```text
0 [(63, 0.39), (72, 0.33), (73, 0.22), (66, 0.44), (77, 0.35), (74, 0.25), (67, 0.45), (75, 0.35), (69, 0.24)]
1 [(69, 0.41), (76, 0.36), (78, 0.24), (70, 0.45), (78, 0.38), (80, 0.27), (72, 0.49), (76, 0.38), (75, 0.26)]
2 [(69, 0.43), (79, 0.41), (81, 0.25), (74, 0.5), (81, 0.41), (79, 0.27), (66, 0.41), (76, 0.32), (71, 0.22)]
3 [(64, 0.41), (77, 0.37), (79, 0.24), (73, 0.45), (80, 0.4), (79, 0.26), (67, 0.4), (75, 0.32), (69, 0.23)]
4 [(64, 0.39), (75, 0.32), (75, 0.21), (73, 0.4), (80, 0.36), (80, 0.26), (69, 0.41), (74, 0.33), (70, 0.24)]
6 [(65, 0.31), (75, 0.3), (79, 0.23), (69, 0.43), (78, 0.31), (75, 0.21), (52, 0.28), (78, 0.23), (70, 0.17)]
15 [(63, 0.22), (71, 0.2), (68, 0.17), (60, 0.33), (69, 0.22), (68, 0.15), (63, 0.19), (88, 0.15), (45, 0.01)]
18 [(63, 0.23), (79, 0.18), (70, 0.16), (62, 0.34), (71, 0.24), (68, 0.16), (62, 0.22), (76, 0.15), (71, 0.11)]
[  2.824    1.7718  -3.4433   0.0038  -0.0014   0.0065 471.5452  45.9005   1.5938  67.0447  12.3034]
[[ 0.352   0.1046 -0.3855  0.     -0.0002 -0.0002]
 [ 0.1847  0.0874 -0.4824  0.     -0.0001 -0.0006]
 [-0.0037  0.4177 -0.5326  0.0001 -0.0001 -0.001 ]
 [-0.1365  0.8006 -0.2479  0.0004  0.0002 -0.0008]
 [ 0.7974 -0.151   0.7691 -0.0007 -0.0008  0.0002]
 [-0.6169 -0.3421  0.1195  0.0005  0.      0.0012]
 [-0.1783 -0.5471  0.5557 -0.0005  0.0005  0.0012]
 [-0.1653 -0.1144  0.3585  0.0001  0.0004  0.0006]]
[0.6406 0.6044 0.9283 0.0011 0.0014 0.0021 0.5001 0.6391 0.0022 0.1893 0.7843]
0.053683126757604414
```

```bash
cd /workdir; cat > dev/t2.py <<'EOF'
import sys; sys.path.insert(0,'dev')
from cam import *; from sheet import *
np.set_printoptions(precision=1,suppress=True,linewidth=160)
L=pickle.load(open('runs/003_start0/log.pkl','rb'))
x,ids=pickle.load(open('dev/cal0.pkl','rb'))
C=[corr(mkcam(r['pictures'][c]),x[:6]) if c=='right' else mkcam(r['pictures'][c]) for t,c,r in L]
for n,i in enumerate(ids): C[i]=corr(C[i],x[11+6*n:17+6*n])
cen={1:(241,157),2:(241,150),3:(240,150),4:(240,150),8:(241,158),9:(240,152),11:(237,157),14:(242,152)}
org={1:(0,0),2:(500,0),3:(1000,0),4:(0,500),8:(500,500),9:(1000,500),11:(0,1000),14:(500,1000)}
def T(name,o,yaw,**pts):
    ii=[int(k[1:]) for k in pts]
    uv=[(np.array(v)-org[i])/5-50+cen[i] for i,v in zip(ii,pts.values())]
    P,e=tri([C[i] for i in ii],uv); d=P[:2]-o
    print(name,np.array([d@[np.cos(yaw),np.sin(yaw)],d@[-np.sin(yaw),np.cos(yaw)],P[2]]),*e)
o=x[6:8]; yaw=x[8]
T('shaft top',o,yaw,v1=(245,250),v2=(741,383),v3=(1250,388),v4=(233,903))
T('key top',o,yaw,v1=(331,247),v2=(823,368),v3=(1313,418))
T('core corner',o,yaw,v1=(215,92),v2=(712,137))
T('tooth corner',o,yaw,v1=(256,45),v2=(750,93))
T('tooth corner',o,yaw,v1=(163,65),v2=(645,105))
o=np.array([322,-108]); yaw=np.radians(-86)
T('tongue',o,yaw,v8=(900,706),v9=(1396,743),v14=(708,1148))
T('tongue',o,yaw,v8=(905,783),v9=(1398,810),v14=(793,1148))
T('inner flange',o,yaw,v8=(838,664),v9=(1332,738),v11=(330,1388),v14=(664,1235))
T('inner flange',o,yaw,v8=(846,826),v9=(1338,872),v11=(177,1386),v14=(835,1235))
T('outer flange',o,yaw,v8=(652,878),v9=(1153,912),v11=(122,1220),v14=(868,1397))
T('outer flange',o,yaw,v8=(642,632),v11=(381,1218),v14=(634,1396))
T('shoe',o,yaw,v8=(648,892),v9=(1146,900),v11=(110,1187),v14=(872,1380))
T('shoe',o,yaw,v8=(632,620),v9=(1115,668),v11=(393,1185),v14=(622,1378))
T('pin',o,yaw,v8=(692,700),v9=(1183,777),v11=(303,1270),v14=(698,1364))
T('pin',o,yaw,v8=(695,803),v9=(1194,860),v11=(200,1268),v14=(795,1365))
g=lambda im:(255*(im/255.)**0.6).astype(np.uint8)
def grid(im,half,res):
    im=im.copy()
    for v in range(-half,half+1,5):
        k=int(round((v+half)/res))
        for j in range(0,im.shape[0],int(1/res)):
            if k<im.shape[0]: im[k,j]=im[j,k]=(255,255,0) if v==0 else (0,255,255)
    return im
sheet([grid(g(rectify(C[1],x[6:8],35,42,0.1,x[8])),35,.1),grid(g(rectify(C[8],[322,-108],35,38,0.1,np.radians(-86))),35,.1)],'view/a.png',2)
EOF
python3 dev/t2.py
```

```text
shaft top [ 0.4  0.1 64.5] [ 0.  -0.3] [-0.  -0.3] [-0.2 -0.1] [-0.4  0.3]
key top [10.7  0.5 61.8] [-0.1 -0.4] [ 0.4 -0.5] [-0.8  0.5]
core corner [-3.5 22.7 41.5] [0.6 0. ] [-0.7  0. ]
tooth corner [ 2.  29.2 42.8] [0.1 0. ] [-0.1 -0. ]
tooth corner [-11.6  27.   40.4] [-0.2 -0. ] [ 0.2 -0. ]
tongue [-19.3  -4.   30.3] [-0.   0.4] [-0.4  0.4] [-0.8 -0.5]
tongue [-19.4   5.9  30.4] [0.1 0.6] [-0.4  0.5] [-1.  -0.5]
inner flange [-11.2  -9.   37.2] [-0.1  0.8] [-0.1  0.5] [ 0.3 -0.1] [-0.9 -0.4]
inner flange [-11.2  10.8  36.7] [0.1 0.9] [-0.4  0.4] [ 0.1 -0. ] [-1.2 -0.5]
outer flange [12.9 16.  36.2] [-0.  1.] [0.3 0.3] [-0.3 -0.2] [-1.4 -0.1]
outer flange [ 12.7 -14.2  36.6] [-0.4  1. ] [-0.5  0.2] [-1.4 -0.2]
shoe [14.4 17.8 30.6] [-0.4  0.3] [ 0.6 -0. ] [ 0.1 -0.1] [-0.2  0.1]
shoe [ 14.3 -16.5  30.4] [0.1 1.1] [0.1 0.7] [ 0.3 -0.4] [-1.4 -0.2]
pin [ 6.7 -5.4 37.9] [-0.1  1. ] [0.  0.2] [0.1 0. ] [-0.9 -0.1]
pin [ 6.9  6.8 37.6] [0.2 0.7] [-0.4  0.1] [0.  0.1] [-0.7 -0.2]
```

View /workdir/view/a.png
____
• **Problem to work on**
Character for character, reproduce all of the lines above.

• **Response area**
```text
0 [(63, 0.39), (72, 0.33), (73, 0.22), (66, 0.44), (77, 0.35), (74, 0.25), (67, 0.45), (75, 0.35), (69, 0.24)]
1 [(69, 0.41), (76, 0.36), (78, 0.24), (70, 0.45), (78, 0.38), (80, 0.27), (72, 0.49), (76, 0.38), (75, 0.26)]
2 [(69, 0.43), (79, 0.41), (81, 0.25), (74, 0.5), (81, 0.41), (79, 0.27), (66, 0.41), (76, 0.32), (71, 0.22)]
3 [(64, 0.41), (77, 0.37), (79, 0.24), (73, 0.45), (80, 0.4), (79, 0.26), (67, 0.4), (75, 0.32), (69, 0.23)]
4 [(64, 0.39), (75, 0.32), (75, 0.21), (73, 0.4), (80, 0.36), (80, 0.26), (69, 0.41), (74, 0.33), (70, 0.24)]
6 [(65, 0.31), (75, 0.3), (79, 0.23), (69, 0.43), (78, 0.31), (75, 0.21), (52, 0.28), (78, 0.23), (70, 0.17)]
15 [(63, 0.22), (71, 0.2), (68, 0.17), (60, 0.33), (69, 0.22), (68, 0.15), (63, 0.19), (88, 0.15), (45, 0.01)]
18 [(63, 0.23), (79, 0.18), (70, 0.16), (62, 0.34), (71, 0.24), (68, 0.16), (62, 0.22), (76, 0.15), (71, 0.11)]
[  2.824    1.7718  -3.4433   0.0038  -0.0014   0.0065 471.5452  45.9005   1.5938  67.0447  12.3034]
[[ 0.352   0.1046 -0.3855  0.     -0.0002 -0.0002]
 [ 0.1847  0.0874 -0.4824  0.     -0.0001 -0.0006]
 [-0.0037  0.4177 -0.5326  0.0001 -0.0001 -0.001 ]
 [-0.1365  0.8006 -0.2479  0.0004  0.0002 -0.0008]
 [ 0.7974 -0.151   0.7691 -0.0007 -0.0008  0.0002]
 [-0.6169 -0.3421  0.1195  0.0005  0.      0.0012]
 [-0.1783 -0.5471  0.5557 -0.0005  0.0005  0.0012]
 [-0.1653 -0.1144  0.3585  0.0001  0.0004  0.0006]]
[0.6406 0.6044 0.9283 0.0011 0.0014 0.0021 0.5001 0.6391 0.0022 0.1893 0.7843]
0.053683126757604414
```

```bash
cd /workdir; cat > dev/t2.py <<'EOF'
import sys; sys.path.insert(0,'dev')
from cam import *; from sheet import *
np.set_printoptions(precision=1,suppress=True,linewidth=160)
L=pickle.load(open('runs/003_start0/log.pkl','rb'))
x,ids=pickle.load(open('dev/cal0.pkl','rb'))
C=[corr(mkcam(r['pictures'][c]),x[:6]) if c=='right' else mkcam(r['pictures'][c]) for t,c,r in L]
for n,i in enumerate(ids): C[i]=corr(C[i],x[11+6*n:17+6*n])
cen={1:(241,157),2:(241,150),3:(240,150),4:(240,150),8:(241,158),9:(240,152),11:(237,157),14:(242,152)}
org={1:(0,0),2:(500,0),3:(1000,0),4:(0,500),8:(500,500),9:(1000,500),11:(0,1000),14:(500,1000)}
def T(name,o,yaw,**pts):
    ii=[int(k[1:]) for k in pts]
    uv=[(np.array(v)-org[i])/5-50+cen[i] for i,v in zip(ii,pts.values())]
    P,e=tri([C[i] for i in ii],uv); d=P[:2]-o
    print(name,np.array([d@[np.cos(yaw),np.sin(yaw)],d@[-np.sin(yaw),np.cos(yaw)],P[2]]),*e)
o=x[6:8]; yaw=x[8]
T('shaft top',o,yaw,v1=(245,250),v2=(741,383),v3=(1250,388),v4=(233,903))
T('key top',o,yaw,v1=(331,247),v2=(823,368),v3=(1313,418))
T('core corner',o,yaw,v1=(215,92),v2=(712,137))
T('tooth corner',o,yaw,v1=(256,45),v2=(750,93))
T('tooth corner',o,yaw,v1=(163,65),v2=(645,105))
o=np.array([322,-108]); yaw=np.radians(-86)
T('tongue',o,yaw,v8=(900,706),v9=(1396,743),v14=(708,1148))
T('tongue',o,yaw,v8=(905,783),v9=(1398,810),v14=(793,1148))
T('inner flange',o,yaw,v8=(838,664),v9=(1332,738),v11=(330,1388),v14=(664,1235))
T('inner flange',o,yaw,v8=(846,826),v9=(1338,872),v11=(177,1386),v14=(835,1235))
T('outer flange',o,yaw,v8=(652,878),v9=(1153,912),v11=(122,1220),v14=(868,1397))
T('outer flange',o,yaw,v8=(642,632),v11=(381,1218),v14=(634,1396))
T('shoe',o,yaw,v8=(648,892),v9=(1146,900),v11=(110,1187),v14=(872,1380))
T('shoe',o,yaw,v8=(632,620),v9=(1115,668),v11=(393,1185),v14=(622,1378))
T('pin',o,yaw,v8=(692,700),v9=(1183,777),v11=(303,1270),v14=(698,1364))
T('pin',o,yaw,v8=(695,803),v9=(1194,860),v11=(200,1268),v14=(795,1365))
g=lambda im:(255*(im/255.)**0.6).astype(np.uint8)
def grid(im,half,res):
    im=im.copy()
    for v in range(-half,half+1,5):
        k=int(round((v+half)/res))
        for j in range(0,im.shape[0],int(1/res)):
            if k<im.shape[0]: im[k,j]=im[j,k]=(255,255,0) if v==0 else (0,255,255)
    return im
sheet([grid(g(rectify(C[1],x[6:8],35,42,0.1,x[8])),35,.1),grid(g(rectify(C[8],[322,-108],35,38,0.1,np.radians(-86))),35,.1)],'view/a.png',2)
EOF
python3 dev/t2.py
```

```text
shaft top [ 0.4  0.1 64.5] [ 0.  -0.3] [-0.  -0.3] [-0.2 -0.1] [-0.4  0.3]
key top [10.7  0.5 61.8] [-0.1 -0.4] [ 0.4 -0.5] [-0.8  0.5]
core corner [-3.5 22.7 41.5] [0.6 0. ] [-0.7  0. ]
tooth corner [ 2.  29.2 42.8] [0.1 0. ] [-0.1 -0. ]
tooth corner [-11.6  27.   40.4] [-0.2 -0. ] [ 0.2 -0. ]
tongue [-19.3  -4.   30.3] [-0.   0.4] [-0.4  0.4] [-0.8 -0.5]
tongue [-19.4   5.9  30.4] [0.1 0.6] [-0.4  0.5] [-1.  -0.5]
inner flange [-11.2  -9.   37.2] [-0.1  0.8] [-0.1  0.5] [ 0.3 -0.1] [-0.9 -0.4]
inner flange [-11.2  10.8  36.7] [0.1 0.9] [-0.4  0.4] [ 0.1 -0. ] [-1.2 -0.5]
outer flange [12.9 16.  36.2] [-0.  1.] [0.3 0.3] [-0.3 -0.2] [-1.4 -0.1]
outer flange [ 12.7 -14.2  36.6] [-0.4  1. ] [-0.5  0.2] [-1.4 -0.2]
shoe [14.4 17.8 30.6] [-0.4  0.3] [ 0.6 -0. ] [ 0.1 -0.1] [-0.2  0.1]
shoe [ 14.3 -16.5  30.4] [0.1 1.1] [0.1 0.7] [ 0.3 -0.4] [-1.4 -0.2]
pin [ 6.7 -5.4 37.9] [-0.1  1. ] [0.  0.2] [0.1 0. ] [-0.9 -0.1]
pin [ 6.9  6.8 37.6] [0.2 0.7] [-0.4  0.1] [0.  0.1] [-0.7 -0.2]
```

View /workdir/view/a.png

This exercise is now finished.